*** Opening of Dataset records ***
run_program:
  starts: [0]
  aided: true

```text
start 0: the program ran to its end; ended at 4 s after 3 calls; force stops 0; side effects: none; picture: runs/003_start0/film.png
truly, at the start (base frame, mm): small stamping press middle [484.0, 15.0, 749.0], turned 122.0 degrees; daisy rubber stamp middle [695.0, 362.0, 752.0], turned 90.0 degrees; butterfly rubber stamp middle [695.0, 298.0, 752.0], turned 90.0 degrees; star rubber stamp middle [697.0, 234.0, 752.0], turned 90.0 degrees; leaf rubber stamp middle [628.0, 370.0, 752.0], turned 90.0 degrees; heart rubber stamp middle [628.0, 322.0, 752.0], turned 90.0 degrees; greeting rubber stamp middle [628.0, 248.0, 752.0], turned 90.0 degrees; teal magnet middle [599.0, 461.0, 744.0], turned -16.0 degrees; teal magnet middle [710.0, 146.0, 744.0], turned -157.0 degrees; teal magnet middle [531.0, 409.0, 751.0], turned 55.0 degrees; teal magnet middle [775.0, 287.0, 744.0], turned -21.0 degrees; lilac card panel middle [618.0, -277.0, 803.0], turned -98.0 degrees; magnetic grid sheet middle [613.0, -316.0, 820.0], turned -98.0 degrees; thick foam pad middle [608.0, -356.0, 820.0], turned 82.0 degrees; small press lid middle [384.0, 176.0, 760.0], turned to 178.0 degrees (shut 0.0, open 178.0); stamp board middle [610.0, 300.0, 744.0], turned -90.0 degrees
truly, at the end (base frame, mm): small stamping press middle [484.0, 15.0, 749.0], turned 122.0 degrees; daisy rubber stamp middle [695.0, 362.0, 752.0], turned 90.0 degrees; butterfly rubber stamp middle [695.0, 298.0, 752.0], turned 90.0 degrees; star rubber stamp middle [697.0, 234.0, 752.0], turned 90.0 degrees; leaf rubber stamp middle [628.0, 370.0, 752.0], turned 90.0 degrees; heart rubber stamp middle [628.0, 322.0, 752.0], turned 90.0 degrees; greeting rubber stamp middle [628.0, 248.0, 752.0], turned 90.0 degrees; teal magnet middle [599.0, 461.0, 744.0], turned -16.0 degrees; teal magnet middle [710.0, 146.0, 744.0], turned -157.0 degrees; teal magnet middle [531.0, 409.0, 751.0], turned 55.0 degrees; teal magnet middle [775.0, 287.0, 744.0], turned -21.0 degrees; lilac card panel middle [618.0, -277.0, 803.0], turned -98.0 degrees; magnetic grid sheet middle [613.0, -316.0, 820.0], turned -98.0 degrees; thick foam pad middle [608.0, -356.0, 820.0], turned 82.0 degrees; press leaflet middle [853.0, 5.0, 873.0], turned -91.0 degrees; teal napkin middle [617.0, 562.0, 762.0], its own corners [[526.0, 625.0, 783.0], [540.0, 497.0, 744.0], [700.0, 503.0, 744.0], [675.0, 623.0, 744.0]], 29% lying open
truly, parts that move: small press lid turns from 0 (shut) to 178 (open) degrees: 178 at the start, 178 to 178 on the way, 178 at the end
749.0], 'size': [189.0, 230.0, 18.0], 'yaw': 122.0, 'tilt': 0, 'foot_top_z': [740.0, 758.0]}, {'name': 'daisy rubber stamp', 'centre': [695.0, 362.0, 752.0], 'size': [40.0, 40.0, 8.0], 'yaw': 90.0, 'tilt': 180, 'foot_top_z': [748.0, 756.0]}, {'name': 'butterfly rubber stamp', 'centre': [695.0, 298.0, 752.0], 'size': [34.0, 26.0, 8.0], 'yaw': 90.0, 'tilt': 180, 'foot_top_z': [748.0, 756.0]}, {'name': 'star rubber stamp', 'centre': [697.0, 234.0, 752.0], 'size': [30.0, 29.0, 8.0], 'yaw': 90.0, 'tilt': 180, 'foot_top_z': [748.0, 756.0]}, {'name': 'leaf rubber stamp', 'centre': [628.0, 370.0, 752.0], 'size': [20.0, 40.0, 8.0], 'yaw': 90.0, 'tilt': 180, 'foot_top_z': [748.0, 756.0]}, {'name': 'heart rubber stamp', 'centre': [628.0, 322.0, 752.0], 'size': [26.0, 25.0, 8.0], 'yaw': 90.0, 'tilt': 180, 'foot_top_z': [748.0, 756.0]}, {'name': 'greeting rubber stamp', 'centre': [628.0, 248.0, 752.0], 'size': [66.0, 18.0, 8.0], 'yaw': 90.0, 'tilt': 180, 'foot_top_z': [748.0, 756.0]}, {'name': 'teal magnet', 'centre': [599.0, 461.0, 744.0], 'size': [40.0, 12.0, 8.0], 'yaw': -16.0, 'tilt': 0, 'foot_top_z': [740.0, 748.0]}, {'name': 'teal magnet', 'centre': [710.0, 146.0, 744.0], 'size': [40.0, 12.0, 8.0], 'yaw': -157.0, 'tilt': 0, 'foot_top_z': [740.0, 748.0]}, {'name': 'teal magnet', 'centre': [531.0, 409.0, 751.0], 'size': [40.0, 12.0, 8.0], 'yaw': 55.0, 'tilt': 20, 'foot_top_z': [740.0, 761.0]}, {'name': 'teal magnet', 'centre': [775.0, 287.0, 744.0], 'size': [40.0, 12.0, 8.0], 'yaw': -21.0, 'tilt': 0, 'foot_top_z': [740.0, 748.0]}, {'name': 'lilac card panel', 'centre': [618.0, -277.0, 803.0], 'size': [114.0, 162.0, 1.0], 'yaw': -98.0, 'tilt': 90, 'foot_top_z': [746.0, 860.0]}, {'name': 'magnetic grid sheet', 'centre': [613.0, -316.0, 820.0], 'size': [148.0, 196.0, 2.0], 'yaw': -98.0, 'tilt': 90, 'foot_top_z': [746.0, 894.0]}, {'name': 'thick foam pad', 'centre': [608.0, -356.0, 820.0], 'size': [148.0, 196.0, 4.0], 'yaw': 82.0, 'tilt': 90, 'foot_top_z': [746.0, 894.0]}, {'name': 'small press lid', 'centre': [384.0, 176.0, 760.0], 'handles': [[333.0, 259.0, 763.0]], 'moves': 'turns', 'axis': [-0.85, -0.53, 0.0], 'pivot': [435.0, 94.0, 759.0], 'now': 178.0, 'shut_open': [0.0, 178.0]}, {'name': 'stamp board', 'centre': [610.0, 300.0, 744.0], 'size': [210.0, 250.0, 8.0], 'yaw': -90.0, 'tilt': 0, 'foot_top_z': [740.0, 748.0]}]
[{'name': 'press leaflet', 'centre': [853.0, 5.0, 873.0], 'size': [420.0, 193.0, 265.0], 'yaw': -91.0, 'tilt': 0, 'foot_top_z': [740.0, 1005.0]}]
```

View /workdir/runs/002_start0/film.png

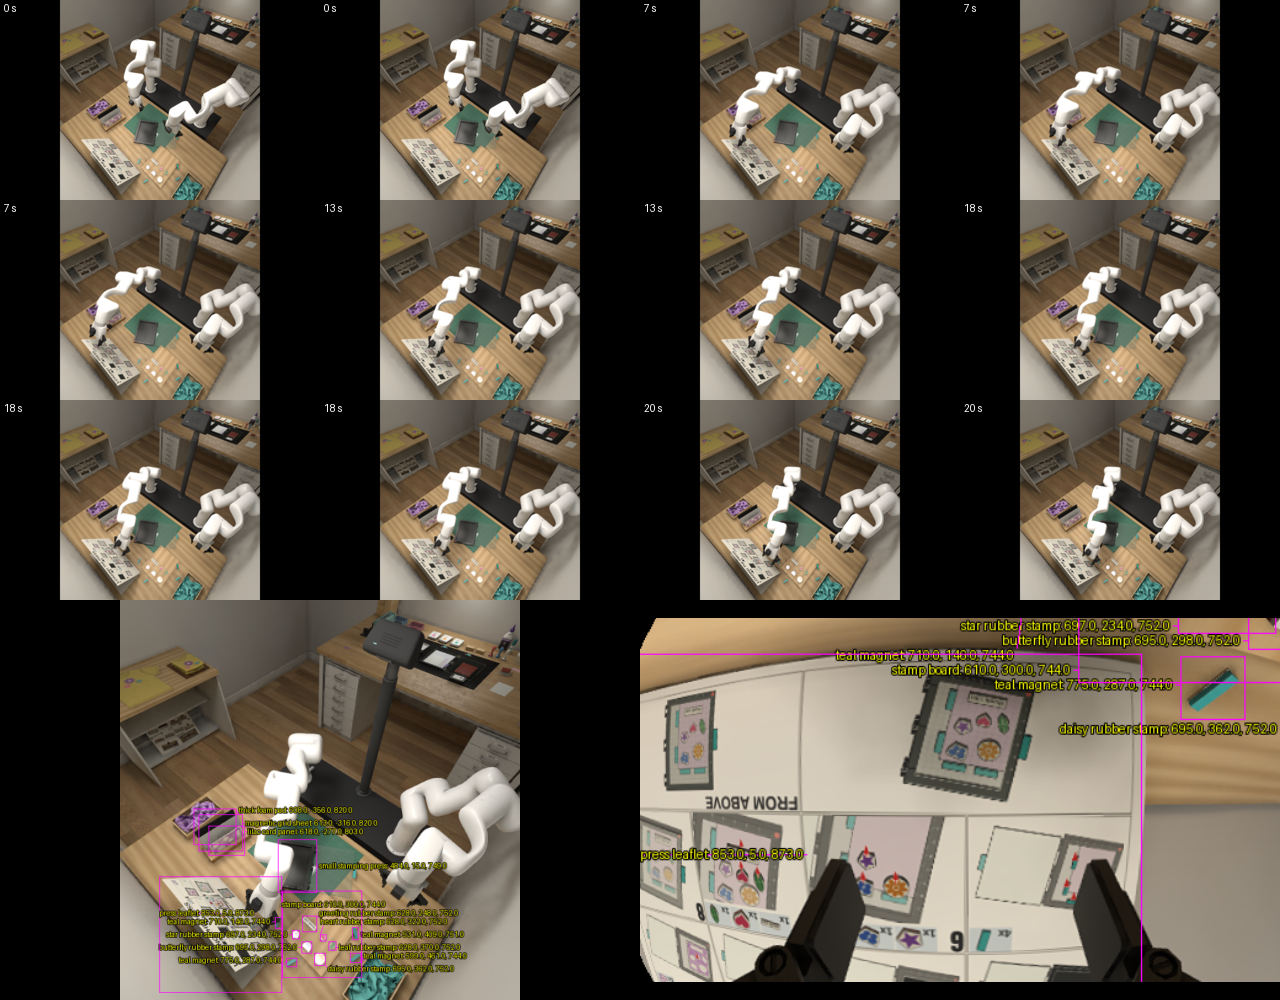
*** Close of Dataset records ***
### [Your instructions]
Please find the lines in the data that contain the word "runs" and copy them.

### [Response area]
start 0: the program ran to its end; ended at 4 s after 3 calls; force stops 0; side effects: none; picture: runs/003_start0/film.png
View /workdir/runs/002_start0/film.png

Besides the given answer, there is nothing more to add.